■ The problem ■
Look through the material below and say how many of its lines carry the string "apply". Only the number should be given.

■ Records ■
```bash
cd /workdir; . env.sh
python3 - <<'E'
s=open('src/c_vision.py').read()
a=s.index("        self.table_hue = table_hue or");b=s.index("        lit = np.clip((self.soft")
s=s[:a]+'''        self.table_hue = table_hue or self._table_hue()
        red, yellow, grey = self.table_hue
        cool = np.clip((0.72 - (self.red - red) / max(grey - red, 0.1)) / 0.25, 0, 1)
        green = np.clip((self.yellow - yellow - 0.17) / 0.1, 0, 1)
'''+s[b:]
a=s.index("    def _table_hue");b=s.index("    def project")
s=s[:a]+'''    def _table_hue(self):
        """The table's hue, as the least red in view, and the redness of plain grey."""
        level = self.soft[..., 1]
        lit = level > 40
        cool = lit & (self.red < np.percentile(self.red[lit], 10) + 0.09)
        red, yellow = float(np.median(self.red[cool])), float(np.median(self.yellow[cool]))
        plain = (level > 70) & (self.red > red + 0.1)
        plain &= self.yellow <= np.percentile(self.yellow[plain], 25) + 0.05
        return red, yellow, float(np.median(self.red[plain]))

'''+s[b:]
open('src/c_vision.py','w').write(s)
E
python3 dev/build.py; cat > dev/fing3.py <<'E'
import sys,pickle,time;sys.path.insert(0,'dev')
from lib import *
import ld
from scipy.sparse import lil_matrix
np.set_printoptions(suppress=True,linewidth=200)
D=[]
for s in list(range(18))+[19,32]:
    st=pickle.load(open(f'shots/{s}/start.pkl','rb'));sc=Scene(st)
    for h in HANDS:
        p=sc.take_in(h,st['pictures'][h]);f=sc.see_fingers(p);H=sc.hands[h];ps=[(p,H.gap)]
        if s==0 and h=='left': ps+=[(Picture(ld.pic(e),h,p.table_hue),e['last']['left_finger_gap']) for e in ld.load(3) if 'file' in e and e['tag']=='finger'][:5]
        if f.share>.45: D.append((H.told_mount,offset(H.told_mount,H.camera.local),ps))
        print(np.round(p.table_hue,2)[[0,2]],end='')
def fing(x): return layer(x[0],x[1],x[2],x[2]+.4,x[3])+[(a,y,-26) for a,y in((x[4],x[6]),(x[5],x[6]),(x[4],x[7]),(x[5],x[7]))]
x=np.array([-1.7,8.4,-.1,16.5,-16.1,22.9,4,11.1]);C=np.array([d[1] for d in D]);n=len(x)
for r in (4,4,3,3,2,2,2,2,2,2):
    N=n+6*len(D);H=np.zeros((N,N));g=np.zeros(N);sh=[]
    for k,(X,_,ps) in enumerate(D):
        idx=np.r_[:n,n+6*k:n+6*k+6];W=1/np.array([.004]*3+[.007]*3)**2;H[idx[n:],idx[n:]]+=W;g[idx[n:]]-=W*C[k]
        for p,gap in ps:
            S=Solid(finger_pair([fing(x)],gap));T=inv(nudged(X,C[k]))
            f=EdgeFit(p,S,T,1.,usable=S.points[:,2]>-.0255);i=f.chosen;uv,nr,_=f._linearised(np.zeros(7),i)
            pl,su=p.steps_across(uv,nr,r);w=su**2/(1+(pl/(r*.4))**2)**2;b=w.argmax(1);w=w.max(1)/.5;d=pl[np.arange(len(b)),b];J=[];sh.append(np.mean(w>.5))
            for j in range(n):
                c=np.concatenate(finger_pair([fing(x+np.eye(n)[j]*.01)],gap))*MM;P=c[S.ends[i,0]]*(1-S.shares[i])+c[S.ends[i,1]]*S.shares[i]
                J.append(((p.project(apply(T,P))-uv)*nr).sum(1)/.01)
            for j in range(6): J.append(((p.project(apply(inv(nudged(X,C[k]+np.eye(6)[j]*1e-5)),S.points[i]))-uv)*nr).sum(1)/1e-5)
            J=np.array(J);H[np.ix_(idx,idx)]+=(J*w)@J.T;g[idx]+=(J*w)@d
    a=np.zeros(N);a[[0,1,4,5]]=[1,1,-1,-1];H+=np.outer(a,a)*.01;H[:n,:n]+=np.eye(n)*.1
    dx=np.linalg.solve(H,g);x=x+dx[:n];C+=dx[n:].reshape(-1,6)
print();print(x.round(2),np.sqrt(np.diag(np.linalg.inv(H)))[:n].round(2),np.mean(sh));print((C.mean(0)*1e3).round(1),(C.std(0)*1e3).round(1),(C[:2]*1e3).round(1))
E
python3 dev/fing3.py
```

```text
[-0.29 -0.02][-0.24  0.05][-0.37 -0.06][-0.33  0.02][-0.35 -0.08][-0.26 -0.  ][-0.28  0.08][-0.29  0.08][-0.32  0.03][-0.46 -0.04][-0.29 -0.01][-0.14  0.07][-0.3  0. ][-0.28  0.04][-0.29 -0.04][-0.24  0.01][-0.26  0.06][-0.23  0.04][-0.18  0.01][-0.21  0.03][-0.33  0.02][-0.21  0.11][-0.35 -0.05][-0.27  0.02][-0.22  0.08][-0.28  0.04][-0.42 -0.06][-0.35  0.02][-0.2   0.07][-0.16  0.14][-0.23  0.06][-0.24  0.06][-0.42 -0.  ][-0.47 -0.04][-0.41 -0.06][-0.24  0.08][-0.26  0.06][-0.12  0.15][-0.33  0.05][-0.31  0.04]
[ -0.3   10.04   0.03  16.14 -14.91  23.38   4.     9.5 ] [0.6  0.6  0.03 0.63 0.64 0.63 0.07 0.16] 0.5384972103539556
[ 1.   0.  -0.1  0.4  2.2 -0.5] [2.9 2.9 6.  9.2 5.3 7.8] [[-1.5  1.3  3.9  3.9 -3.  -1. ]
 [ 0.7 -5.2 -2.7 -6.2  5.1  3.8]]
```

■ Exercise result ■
2